Mike Froom, Business Development Director for Te-Tech Process Solutions in Southampton, UK, explores the advantages of a pulsed air lift sludge pumping choice compared to conventional pumped systems.
A te-sewpas unit at Stocksbridge.
When Yorkshire Water decided to relocate Stocksbridge Wastewater Treatment Works 2km to the south to permit a major housing growth, the temporary to Mott MacDonald Bentley (MMB) was for reliability, sustainability and low operating value. The relocation additionally allowed for an improve from 13,000 population to 15,000 for the 2030 design horizon.
The new £15.65 million works consists of duty/standby fine screens, a vortex grit removal unit and two 15.5m diameter main settling tanks adopted by organic treatment in seven trickling filters with two sixteen.7m humus settlement tanks. Sludge produced in the humus settlement tanks is delivered to a chamber alongside the tanks after which flows by gravity to re-enter the process upstream of the primary settlement tanks.
Simple, low opex sludge pumping
For this crucial responsibility, MMB selected the te-sewpas pulsed air lift pump system equipped by Te-Tech Process Solutions. The self-contained unit incorporates a four.6kW duty aspect channel air blower, actuated air management valves, air manifold and management panel housed within a weatherproof GRP enclosure and is delivered to site absolutely assembled and examined. Each pulse of air lifts a quantity of sludge and discharges it from the sludge discharge pipe. A programmable timer within the PLC allows the frequency and length of desludging to be adjusted to permit the sludge to consolidate thus eliminating any potential ‘rat-holing’ and ensuring consistent desludging.
Smooth sailing may be located close to the tanks that it serves with flexible air delivery hoses routed through ducts to every of the desludge chambers. The air delivered is hot and in consequence there is no need for thermal lagging or insulation. Each te-sewpas unit can serve up to four main or humus tanks with typical individual air supply hose length as a lot as 35m.

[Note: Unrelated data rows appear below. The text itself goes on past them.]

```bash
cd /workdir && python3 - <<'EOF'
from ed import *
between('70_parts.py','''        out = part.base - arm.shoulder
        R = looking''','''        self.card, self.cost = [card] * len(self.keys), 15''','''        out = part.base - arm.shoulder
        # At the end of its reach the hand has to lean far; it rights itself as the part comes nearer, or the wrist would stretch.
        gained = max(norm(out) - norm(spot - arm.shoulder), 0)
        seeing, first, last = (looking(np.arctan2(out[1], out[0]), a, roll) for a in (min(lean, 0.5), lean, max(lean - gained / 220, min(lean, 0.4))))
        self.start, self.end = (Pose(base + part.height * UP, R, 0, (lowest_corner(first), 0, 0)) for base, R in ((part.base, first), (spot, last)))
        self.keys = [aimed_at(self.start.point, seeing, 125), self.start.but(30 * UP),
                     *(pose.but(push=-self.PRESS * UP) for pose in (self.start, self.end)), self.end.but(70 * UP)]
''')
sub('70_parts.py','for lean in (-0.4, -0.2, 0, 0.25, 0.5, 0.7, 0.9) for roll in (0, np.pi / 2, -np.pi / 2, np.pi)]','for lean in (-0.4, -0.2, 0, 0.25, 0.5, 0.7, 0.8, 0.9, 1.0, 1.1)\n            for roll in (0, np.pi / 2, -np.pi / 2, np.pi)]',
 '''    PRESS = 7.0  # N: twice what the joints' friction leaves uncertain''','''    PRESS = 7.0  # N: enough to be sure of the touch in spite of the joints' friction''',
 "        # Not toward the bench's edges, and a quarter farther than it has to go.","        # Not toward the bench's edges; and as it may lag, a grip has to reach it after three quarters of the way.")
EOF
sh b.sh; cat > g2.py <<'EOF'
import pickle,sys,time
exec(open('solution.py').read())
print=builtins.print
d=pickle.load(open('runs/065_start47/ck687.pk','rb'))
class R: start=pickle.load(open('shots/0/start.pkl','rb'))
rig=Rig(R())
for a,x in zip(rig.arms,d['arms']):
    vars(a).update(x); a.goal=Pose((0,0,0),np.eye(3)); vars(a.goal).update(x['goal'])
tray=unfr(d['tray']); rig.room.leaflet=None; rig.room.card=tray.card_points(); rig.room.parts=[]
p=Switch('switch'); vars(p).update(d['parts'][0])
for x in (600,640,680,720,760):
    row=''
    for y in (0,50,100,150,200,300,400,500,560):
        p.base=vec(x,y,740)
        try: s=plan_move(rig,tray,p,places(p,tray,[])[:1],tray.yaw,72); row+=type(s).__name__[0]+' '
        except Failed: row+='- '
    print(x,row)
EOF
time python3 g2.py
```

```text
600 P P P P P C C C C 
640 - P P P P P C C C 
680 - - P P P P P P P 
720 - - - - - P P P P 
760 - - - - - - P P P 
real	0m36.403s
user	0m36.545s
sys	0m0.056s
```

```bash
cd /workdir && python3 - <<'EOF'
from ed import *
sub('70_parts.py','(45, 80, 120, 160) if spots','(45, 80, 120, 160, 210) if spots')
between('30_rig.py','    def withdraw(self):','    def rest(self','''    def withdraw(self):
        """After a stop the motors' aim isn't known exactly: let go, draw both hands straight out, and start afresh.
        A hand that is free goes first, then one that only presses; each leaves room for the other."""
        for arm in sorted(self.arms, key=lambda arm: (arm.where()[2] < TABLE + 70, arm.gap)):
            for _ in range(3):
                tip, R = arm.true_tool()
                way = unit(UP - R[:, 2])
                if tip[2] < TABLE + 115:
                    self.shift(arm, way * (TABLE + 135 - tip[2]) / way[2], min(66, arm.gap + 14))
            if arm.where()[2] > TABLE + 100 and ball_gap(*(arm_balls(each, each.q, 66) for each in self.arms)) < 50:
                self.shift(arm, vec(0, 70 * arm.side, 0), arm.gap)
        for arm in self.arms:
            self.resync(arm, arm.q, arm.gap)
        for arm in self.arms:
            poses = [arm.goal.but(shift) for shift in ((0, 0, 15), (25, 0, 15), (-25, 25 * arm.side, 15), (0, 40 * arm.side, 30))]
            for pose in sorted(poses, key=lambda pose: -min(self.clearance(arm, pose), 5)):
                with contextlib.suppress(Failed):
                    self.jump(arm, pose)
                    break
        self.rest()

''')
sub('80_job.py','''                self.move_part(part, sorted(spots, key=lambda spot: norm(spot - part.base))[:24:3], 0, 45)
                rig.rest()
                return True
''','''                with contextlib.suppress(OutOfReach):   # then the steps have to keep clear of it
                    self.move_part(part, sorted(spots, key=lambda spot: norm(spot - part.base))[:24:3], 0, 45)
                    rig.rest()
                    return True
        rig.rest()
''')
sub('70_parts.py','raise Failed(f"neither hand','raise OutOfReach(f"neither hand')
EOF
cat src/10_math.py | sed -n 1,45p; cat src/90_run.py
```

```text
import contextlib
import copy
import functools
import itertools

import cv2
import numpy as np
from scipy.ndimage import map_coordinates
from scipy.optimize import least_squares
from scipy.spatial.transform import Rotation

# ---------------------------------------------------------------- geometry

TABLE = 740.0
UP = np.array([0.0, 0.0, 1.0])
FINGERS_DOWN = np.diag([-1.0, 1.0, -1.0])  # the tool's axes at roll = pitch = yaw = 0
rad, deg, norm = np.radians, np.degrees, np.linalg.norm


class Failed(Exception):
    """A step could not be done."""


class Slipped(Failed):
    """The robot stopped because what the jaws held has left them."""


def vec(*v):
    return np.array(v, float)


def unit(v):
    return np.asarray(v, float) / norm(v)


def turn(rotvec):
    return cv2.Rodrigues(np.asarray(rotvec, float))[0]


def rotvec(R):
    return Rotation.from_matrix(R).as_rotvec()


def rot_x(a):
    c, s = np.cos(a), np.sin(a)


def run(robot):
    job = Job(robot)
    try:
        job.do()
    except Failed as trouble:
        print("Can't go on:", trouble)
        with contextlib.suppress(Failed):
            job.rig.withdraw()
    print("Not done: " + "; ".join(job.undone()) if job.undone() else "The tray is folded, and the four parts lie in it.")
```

At Stocksbridge, a single Type B te-sewpas unit with duty/standby air blowers serves the two humus tanks. Rather than utilizing the usual management panel, MMB determined to combine the te-sewpas controls into the central PLC and Te-Tech supplied a practical design specification for this objective. The challenge was accomplished in October 2019. “We’ve been utilizing the air lift techniques of varied makes on our sites for the final 20–25 years,” says Yorkshire Water’s Wastewater Asset Planning Sponsor Jan Buczylo, “The te-sewpas is especially strong and we decided to retrofit additional systems in place of typical progressive cavity pumps at both Stillington and Sutton-on-the-Forest.” Installation of those two methods was accomplished in April 2021.
Significant complete life cost savings
The te-sewpas system provides significant complete life cost financial savings when compared to standard pumped techniques. For a typical installation serving two tanks, just like the Stocksbridge challenge, primarily based on an estimated 25% reduction in the electrical energy consumption and lowered maintenance requirements, te-sewpas offers a 40% lower capital price and 50% reduction in operational price in comparison with a pumped desludge system.